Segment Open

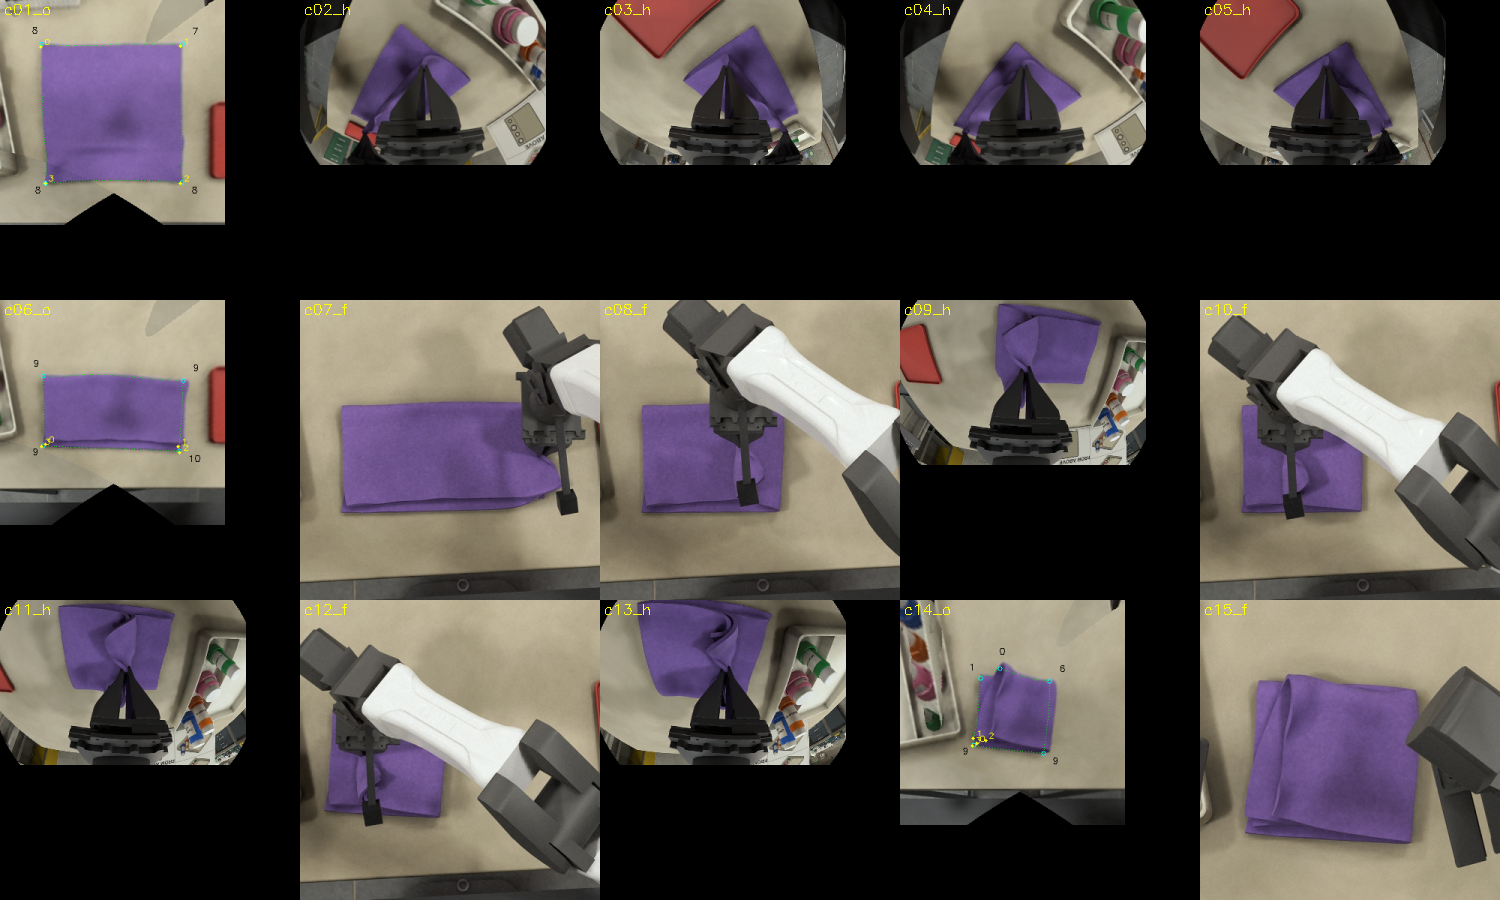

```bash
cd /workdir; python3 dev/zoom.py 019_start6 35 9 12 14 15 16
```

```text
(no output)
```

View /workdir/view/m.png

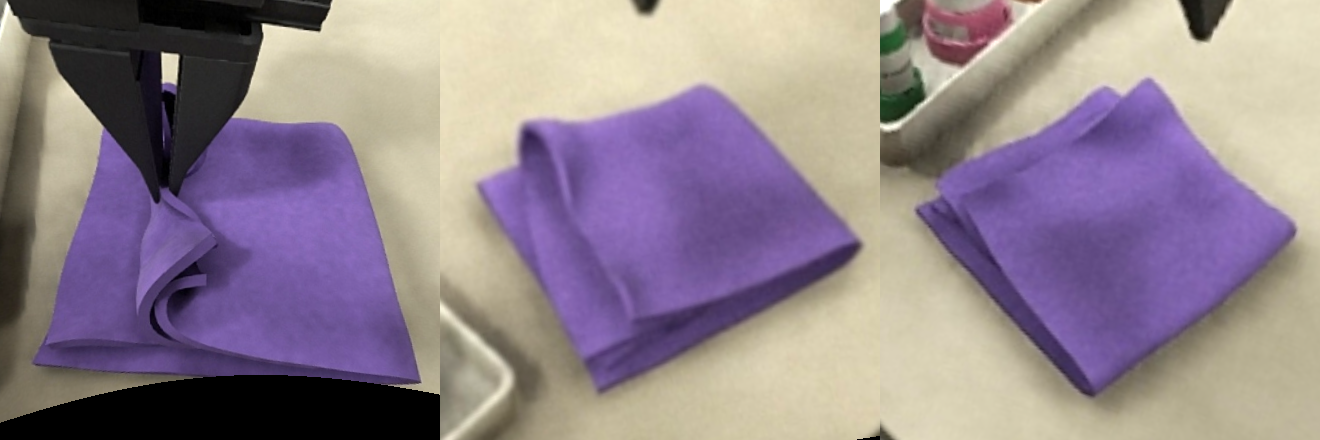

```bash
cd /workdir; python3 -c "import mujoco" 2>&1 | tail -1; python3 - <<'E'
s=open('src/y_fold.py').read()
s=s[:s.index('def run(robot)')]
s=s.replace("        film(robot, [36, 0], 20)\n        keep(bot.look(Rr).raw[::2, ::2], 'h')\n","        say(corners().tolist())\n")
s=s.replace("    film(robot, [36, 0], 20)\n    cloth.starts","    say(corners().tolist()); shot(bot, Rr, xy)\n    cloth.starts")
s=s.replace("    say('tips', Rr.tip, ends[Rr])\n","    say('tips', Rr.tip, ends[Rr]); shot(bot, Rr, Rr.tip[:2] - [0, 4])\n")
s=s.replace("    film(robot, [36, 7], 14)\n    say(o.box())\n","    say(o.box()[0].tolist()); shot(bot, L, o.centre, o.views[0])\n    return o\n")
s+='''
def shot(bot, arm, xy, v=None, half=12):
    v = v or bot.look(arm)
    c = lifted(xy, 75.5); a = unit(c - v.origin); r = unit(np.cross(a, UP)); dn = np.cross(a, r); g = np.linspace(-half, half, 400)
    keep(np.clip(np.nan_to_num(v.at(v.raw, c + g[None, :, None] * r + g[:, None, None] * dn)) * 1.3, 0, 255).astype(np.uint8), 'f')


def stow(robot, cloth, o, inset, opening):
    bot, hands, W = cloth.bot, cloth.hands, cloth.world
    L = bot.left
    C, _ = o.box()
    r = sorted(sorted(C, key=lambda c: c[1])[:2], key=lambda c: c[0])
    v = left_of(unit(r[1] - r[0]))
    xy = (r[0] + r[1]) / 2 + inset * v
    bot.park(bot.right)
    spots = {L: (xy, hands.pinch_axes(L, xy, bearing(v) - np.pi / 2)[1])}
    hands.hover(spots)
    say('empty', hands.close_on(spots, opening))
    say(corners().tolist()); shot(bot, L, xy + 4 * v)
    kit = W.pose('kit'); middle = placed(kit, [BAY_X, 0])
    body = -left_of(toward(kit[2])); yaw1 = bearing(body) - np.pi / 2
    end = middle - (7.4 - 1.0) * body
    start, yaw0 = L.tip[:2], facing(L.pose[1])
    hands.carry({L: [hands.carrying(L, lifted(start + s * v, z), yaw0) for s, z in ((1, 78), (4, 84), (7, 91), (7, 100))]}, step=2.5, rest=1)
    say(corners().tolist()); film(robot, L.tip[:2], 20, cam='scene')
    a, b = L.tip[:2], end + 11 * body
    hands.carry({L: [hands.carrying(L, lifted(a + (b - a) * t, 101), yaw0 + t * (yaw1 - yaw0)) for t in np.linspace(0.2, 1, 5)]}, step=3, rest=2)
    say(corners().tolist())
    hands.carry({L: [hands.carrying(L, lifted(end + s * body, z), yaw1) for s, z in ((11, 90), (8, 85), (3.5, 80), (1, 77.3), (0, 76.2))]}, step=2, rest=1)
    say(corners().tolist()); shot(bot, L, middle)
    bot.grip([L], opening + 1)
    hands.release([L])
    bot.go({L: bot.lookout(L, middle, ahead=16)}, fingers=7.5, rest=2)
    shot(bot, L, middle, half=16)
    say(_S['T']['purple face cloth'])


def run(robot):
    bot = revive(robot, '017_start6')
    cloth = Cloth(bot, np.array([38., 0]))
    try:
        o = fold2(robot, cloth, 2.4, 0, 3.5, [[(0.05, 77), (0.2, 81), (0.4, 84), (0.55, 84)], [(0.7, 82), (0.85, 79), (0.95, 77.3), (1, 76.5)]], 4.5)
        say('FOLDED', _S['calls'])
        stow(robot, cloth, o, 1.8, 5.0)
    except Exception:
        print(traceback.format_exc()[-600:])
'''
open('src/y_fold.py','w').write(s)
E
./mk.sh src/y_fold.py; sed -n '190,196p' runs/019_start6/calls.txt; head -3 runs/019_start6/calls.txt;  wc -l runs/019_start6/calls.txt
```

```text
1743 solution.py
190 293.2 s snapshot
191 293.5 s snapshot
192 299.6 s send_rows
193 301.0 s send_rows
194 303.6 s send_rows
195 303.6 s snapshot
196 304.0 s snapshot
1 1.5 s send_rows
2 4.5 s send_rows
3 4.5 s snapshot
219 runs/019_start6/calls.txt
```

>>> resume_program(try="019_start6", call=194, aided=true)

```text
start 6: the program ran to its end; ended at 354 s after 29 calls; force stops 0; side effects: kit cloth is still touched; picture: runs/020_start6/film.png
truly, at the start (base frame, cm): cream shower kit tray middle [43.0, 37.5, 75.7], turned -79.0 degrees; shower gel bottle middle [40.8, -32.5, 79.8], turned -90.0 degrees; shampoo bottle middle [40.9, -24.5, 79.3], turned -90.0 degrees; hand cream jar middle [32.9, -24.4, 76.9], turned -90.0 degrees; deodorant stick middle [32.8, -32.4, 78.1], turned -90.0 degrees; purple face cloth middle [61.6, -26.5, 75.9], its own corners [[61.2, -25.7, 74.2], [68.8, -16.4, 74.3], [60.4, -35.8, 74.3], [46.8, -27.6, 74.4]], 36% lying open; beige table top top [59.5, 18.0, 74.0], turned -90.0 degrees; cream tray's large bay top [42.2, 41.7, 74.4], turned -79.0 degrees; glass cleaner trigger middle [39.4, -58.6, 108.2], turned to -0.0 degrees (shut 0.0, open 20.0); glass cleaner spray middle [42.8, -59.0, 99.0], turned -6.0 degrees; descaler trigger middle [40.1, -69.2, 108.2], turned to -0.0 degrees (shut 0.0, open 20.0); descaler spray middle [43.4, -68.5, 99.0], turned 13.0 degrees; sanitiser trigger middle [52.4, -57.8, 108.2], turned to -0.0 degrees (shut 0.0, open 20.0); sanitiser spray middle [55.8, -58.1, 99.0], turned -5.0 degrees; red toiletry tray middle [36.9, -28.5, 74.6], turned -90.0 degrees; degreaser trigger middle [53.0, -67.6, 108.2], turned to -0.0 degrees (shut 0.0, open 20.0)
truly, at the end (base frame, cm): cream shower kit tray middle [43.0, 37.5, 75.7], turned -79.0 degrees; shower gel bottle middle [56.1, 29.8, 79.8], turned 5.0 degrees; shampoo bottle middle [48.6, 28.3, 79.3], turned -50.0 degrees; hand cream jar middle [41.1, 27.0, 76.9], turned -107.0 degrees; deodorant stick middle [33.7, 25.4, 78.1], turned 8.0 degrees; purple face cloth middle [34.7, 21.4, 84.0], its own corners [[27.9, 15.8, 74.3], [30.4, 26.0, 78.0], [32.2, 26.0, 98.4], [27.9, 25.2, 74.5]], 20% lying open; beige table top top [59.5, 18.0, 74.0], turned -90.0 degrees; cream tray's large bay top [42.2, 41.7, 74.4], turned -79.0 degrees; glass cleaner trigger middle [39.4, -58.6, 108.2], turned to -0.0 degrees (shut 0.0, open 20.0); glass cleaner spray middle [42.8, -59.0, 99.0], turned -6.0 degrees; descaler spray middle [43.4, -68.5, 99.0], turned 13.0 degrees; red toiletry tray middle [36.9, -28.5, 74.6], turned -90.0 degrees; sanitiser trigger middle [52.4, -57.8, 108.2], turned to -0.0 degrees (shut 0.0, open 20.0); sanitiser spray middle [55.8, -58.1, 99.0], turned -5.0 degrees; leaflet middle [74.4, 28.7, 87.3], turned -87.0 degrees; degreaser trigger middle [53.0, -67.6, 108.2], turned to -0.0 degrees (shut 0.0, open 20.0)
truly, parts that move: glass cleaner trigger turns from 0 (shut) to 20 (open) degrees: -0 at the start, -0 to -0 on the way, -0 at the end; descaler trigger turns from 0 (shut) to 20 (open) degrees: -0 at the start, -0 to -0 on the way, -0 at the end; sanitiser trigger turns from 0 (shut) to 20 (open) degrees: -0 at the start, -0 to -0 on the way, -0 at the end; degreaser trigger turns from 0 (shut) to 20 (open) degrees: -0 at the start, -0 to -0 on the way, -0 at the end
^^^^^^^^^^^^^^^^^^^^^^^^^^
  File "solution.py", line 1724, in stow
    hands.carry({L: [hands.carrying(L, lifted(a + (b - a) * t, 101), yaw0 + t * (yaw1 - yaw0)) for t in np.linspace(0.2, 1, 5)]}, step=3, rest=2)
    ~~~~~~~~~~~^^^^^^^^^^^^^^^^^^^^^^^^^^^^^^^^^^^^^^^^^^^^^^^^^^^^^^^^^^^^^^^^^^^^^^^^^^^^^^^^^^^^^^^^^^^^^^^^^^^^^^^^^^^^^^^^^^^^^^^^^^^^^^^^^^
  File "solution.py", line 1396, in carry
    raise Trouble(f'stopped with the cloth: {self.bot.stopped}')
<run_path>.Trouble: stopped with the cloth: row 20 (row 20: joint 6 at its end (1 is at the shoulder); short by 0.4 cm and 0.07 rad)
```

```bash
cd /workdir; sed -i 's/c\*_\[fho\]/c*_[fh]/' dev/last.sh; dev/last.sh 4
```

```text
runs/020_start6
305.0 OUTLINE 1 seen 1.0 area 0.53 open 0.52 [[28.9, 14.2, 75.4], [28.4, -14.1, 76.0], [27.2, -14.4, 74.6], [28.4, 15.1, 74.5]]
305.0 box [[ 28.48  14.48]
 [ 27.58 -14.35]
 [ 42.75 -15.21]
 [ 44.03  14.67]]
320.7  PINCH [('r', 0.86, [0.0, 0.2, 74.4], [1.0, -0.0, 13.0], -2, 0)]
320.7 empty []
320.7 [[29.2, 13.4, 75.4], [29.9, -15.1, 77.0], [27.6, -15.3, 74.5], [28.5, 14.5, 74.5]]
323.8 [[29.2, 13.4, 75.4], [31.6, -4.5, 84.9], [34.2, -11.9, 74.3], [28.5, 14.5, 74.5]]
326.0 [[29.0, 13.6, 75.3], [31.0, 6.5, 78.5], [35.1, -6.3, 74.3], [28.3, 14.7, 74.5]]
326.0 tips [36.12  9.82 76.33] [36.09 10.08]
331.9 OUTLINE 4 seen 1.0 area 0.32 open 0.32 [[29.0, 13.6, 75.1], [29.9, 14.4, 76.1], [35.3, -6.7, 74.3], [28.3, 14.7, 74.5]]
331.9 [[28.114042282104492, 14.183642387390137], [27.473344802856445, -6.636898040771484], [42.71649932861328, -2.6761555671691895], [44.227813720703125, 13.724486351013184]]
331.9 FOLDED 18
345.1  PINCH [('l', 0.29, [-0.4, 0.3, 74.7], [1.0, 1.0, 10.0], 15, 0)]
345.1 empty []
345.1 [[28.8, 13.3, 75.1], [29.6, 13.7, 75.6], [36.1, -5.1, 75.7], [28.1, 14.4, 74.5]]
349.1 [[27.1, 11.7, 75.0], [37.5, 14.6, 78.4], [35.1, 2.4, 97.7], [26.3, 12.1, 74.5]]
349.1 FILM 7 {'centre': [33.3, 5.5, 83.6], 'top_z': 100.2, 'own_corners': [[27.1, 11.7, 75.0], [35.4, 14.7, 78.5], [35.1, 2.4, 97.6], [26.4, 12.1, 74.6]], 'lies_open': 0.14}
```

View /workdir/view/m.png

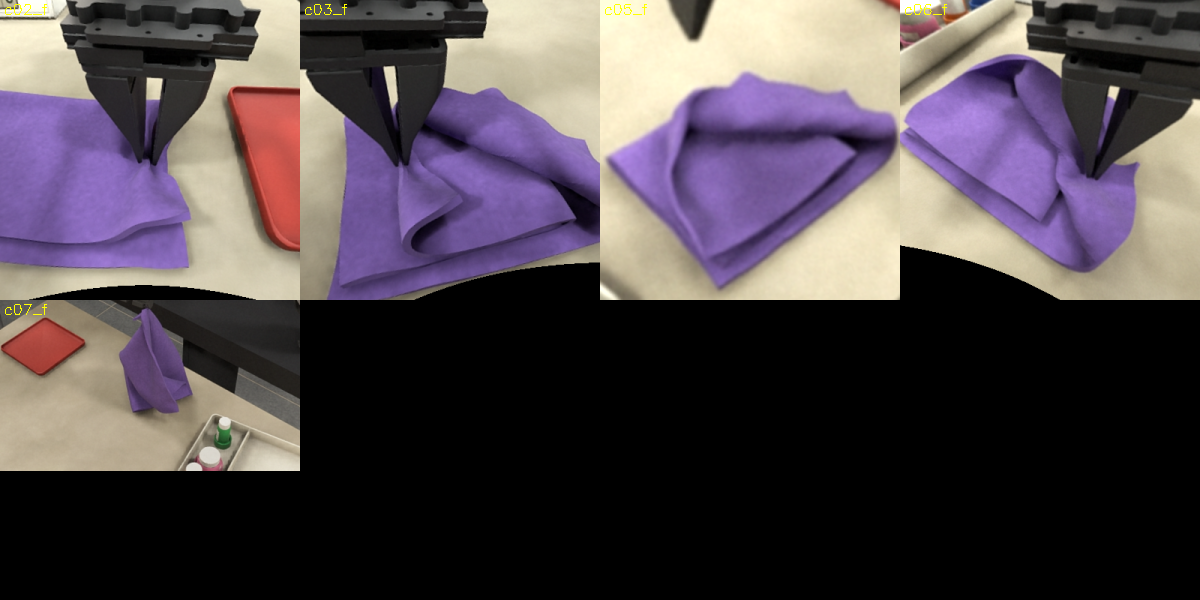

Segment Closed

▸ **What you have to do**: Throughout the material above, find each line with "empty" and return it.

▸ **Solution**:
    say('empty', hands.close_on(spots, opening))
320.7 empty []
345.1 empty []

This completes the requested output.